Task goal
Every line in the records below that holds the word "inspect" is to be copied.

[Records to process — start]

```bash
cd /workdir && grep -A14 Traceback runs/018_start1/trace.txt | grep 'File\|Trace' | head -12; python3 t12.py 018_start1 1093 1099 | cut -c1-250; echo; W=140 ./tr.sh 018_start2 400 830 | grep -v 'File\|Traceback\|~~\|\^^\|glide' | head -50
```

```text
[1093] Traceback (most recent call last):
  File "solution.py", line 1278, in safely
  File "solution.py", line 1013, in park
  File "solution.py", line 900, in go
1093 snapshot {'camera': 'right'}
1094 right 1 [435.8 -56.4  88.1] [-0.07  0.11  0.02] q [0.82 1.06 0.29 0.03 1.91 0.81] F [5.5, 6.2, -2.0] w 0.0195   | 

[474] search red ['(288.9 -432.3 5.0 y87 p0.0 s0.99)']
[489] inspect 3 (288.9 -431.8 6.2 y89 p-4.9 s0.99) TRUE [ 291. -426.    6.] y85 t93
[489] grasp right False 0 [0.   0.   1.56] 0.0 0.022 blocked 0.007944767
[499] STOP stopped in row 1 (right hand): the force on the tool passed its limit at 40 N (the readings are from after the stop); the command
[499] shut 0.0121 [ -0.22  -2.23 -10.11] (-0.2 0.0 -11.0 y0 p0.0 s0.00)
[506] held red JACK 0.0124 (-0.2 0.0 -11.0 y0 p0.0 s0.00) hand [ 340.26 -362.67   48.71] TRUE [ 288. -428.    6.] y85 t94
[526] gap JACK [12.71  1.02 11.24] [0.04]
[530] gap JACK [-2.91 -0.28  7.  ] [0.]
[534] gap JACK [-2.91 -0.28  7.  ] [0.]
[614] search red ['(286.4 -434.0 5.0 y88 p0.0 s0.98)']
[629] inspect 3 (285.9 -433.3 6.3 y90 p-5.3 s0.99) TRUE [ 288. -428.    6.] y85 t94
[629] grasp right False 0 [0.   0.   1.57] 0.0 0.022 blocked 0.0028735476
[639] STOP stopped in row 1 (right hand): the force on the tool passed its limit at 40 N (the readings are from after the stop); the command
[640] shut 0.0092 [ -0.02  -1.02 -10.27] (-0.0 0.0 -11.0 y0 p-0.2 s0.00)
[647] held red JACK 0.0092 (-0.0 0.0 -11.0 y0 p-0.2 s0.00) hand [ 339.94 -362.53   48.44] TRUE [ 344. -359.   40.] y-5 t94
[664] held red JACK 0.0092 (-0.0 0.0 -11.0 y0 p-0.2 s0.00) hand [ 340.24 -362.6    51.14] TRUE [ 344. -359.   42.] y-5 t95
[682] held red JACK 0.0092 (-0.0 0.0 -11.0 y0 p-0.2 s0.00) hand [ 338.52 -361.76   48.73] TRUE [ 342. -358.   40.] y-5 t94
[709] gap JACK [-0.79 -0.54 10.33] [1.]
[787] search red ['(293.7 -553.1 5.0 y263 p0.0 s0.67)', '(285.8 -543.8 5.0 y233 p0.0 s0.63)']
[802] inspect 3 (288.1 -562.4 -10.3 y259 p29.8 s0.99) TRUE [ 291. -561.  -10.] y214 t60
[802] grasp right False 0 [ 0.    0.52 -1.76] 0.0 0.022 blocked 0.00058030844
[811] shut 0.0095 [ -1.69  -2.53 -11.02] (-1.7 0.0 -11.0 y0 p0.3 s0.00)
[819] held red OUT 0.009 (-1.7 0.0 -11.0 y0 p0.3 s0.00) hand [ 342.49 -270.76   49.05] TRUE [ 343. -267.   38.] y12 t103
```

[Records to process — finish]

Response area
[489] inspect 3 (288.9 -431.8 6.2 y89 p-4.9 s0.99) TRUE [ 291. -426.    6.] y85 t93
[629] inspect 3 (285.9 -433.3 6.3 y90 p-5.3 s0.99) TRUE [ 288. -428.    6.] y85 t94
[802] inspect 3 (288.1 -562.4 -10.3 y259 p29.8 s0.99) TRUE [ 291. -561.  -10.] y214 t60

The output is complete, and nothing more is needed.